O enigma do “Berghain”: Rosalía e uma canção que não fala apenas de um coração partido
O tema revoluciona a internet e conta com a colaboração de Björk e Yves Tumor
Berlim, epicentro da noite eterna, infiltra-se na alma partida de Rosalía. A catalã, que reinventou o flamenco em chave global, estreia hoje Berghain, primeiro avanço de Lux, seu quarto álbum, previsto para 7 de novembro. Fruto de uma colaboração com Björk e Yves Tumor, o tema não é um hino techno, mas um lamento barroco em Ré menor — a tonalidade da tristeza, segundo a Rolling Stone — que funde ópera, espiritualidade e um videoclipe hipnótico rodado em Varsóvia por Nicolás Méndez, da produtora CANADA (responsável por Malamente e TKN, com Travis Scott).
Rosalía confessou ao portal Los 40 Principales: “Lux é diferente, com sons orquestrais e temática espiritual.” Após pistas nas redes e a revelação da capa na praça de Callao, o tracklist divide o disco em atos. Berghain abre o segundo, ao lado de La Perla, Mundo Nuevo e De Madrugá, explorando “a dualidade entre desejo e redenção”. Aqui, o techno e o flamenco cedem espaço a uma ária trilíngue — em inglês, alemão e espanhol — interpretada pela Orquestra Sinfônica de Londres. A partitura, compartilhada no Substack, convidou músicos amadores a decifrá-la.
O videoclipe é uma viagem introspectiva: uma mulher, Rosalía, atravessa o luto amoroso.
Espiritualidade erótica
Em um apartamento branco, sob o olhar da Imaculada Conceição, ela segura um coração de ouro com espinhos — eco do Sagrado Coração de Jesus. “A chama penetra meu cérebro como um ursinho de chumbo; guardo muitas coisas dentro do meu coração, por isso meu coração é tão pesado”, canta em alemão, evocando a transverberação de Santa Teresa de Jesus. Tira os saltos adornados com rosários, monitora o pulso em um eletrocardiograma — símbolo de vulnerabilidade — e chupa um torrão de açúcar do café: “Eu sei muito bem o que sou, ternura pro café, só sou um torrão de açúcar. Sei que o calor me derrete, sei desaparecer.”

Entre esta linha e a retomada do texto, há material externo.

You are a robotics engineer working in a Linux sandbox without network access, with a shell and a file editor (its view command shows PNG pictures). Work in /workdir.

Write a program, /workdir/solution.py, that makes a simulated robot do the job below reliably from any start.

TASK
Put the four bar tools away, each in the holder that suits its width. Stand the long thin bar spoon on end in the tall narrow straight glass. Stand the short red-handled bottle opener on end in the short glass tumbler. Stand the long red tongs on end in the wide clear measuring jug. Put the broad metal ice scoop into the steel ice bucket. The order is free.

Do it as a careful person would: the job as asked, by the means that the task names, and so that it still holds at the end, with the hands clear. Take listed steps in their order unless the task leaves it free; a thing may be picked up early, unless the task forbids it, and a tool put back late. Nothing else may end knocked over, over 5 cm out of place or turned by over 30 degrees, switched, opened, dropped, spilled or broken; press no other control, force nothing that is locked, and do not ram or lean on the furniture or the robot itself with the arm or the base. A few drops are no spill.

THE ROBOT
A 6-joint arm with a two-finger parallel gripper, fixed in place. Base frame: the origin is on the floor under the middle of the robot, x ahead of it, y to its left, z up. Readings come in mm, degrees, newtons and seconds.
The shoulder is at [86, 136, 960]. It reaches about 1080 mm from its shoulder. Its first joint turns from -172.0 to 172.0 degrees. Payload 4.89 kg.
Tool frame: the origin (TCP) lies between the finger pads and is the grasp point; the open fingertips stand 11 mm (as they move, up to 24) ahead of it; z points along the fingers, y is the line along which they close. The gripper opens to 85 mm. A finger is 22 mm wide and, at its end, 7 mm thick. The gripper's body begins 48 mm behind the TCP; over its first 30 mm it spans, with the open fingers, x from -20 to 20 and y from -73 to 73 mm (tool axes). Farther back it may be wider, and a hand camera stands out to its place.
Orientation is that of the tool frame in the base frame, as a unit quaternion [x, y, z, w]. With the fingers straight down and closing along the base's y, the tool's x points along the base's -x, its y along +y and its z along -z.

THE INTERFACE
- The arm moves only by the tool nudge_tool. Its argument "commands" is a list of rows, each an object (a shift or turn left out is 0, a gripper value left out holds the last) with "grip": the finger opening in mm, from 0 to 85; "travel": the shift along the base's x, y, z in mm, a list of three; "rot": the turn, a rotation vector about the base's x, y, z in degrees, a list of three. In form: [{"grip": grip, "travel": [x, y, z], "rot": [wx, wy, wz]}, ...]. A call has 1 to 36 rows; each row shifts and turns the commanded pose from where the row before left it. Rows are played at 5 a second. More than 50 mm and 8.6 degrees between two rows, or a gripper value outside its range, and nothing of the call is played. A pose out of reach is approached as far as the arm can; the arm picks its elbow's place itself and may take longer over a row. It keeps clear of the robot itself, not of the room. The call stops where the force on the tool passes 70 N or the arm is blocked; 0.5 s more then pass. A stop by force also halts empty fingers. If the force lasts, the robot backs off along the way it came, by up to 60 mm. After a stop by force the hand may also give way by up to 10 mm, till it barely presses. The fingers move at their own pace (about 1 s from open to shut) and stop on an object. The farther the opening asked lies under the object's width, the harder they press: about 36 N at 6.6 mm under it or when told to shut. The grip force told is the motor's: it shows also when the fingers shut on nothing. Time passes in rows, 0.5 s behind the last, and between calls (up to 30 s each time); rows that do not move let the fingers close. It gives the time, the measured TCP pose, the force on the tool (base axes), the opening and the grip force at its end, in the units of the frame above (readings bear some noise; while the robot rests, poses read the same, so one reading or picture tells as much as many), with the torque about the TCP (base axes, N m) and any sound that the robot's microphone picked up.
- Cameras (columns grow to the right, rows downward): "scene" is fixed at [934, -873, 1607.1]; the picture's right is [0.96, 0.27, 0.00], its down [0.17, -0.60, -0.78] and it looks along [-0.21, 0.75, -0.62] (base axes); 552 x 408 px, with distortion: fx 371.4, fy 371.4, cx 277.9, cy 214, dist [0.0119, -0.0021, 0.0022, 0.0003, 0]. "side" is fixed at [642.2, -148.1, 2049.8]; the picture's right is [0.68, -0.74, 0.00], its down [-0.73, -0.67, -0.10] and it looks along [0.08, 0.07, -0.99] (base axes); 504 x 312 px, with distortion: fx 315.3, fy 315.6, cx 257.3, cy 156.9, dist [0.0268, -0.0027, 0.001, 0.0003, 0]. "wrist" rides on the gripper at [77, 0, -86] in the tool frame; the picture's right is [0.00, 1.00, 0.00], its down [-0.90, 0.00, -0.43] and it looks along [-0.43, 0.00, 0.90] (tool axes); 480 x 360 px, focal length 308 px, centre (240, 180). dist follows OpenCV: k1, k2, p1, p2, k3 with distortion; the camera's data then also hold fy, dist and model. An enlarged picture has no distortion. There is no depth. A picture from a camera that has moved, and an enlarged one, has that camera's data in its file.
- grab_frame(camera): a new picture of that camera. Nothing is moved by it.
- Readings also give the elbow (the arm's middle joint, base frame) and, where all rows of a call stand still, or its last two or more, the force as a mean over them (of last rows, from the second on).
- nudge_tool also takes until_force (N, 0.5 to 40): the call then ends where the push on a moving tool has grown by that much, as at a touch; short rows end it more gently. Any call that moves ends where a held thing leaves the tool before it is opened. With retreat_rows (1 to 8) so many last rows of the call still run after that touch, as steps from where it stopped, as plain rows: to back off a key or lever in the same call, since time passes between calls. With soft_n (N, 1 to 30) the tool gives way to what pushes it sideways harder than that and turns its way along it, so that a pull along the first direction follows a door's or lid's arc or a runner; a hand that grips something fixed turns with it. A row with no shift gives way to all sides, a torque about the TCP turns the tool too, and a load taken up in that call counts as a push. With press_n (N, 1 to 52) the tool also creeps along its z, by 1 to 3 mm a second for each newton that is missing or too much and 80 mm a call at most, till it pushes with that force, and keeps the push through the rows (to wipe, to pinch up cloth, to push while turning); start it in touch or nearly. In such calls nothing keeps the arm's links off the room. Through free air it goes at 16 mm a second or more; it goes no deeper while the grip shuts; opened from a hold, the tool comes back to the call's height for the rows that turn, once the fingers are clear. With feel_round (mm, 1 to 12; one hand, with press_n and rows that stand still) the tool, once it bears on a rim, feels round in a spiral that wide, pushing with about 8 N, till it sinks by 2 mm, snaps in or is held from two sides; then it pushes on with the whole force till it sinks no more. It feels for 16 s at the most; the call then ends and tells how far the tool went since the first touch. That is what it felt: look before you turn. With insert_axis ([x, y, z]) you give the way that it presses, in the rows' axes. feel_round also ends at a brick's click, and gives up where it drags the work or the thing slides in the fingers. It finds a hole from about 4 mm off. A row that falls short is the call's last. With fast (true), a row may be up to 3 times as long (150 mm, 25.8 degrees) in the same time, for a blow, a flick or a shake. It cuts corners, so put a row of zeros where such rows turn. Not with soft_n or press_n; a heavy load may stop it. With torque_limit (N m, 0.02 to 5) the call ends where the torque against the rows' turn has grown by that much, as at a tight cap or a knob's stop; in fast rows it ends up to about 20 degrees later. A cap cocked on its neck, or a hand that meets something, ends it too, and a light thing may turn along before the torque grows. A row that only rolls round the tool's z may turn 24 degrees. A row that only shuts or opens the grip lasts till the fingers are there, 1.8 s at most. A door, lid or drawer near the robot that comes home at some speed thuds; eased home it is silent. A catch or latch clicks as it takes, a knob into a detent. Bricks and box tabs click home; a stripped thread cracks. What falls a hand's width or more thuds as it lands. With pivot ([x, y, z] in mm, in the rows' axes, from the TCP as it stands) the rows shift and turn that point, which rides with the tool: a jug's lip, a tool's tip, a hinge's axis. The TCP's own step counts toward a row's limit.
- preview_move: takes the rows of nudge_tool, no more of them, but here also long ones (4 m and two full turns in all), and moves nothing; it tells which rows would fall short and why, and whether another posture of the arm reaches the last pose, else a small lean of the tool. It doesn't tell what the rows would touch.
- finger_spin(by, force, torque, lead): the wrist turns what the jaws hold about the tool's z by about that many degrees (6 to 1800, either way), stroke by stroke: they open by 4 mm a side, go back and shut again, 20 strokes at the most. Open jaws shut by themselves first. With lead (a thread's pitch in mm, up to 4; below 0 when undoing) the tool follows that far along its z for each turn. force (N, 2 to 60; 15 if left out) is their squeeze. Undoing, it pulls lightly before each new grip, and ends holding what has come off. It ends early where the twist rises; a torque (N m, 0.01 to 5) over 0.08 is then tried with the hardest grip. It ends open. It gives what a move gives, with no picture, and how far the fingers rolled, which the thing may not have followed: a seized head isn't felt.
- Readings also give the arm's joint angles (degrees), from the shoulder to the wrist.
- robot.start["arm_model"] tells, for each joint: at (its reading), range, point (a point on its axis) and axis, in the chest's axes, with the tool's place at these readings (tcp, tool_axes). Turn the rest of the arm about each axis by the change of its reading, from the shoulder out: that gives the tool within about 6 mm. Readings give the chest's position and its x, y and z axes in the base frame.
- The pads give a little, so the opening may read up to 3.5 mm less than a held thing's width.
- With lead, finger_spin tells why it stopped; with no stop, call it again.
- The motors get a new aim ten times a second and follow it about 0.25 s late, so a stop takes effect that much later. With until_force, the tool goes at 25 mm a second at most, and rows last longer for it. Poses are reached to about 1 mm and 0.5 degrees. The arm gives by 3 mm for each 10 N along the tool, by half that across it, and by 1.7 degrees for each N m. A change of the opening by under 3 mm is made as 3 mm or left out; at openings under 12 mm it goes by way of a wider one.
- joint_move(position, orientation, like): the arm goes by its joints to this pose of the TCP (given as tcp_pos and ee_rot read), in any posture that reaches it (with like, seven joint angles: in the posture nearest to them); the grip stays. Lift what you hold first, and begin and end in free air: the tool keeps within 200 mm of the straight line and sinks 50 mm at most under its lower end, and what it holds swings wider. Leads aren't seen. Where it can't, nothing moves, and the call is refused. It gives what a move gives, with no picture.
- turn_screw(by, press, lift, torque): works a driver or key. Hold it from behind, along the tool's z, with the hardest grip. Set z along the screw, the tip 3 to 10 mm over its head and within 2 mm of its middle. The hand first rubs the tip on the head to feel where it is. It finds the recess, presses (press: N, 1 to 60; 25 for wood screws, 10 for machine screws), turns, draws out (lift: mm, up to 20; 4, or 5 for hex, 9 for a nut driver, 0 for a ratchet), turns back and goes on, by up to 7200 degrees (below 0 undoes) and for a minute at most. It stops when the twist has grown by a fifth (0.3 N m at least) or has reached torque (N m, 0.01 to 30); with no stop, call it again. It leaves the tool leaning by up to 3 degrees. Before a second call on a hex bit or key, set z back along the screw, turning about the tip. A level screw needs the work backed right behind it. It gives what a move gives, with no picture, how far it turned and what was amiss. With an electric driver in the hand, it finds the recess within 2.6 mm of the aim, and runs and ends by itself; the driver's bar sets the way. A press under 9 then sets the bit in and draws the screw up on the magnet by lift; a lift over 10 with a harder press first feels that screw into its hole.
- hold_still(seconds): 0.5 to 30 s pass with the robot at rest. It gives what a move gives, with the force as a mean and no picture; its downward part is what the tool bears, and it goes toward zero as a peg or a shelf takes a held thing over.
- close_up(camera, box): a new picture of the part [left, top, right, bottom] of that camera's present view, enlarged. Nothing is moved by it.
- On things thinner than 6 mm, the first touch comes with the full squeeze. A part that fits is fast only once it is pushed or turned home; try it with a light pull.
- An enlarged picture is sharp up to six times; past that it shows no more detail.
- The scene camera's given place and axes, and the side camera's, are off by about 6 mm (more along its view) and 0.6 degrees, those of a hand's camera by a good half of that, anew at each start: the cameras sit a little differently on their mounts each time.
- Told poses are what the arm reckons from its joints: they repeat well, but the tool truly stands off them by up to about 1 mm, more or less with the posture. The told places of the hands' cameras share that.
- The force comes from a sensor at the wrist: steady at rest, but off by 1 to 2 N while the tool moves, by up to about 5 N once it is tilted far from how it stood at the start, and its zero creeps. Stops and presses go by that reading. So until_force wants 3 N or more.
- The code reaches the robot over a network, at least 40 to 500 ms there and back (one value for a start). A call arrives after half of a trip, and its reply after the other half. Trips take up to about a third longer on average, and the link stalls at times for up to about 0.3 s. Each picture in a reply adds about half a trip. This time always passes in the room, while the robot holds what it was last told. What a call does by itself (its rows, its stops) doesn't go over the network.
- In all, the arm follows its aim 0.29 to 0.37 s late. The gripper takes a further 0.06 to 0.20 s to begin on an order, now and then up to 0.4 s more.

Ajoelhada diante de uma banheira, ela lava lençóis brancos em expiação. Passa uma tela vermelha — talvez uma mozzetta cardinalícia — purificando sua “imagem de poder”. Desce ao metrô, entra em um “Vendo Ouro” para penhorar o coração rejeitado. Regressa a um lar invadido que se transforma em bosque encantado. Cercada por animais — pássaros, gansos, raposas, guaxinins e ratos —, torna-se uma Branca de Neve contemporânea, sem príncipe salvador. “Isto é intervenção divina. A única maneira de nos salvarmos é com intervenção divina”, entoa Björk. Encolhida na cama, pílulas sobre a mesinha, vê bestas antropomórficas: “Vou te foder até que me ames. Ame-me”, rosna Yves Tumor. O clímax surge na metamorfose: Rosalía aparece como uma pomba branco-negra, alusão ao Espírito Santo, com penas nas pálpebras.
Como Madonna em Like a Prayer, Rosalía funde erotismo carnal e religiosidade mística, transmutando o desejo em êxtase divino.
Mas o que é Berghain? Não apenas o lendário clube berlinense de techno — aberto das 4h até o chá da tarde, com salas para sexo swinger, como descreve Helen Pidd no The Guardian —, mas um símbolo. Rosalía o transforma em metáfora: um limbo de experiências-limite, um êxtase místico em que a dor se converte em redenção. Teorias nas redes — de nuncore a satanismo — se dissipam; Lux promete uma religiosidade sensorial, ecoando o “perder-te a ti para melhor a Ele gozar” de Santa Teresa.
A simbologia é profusa: o Coração de Jesus expõe o amor em sacrifício; A Dama e o Arminho, de Da Vinci, com Cecilia Gallerani (ou Ana da Bretanha), evoca a pureza em meio à corte. Rosalía, de L’Hospitalet a ídolo global, transforma o luto pessoal em tapeçaria universal. Salvação na noite berlinense ou no divino?
Lux iluminará o mundo em 7 de novembro, nos LOS40 Music Awards Santander 2025, em Valência. Até lá, Berghain é o primeiro raio de uma obra que já se anuncia como o grande lançamento de 2025. Mais uma vez, Rosalía mostra que não pertence a um estilo musical — é o mundo que, fascinado, passa a pertencer a ela.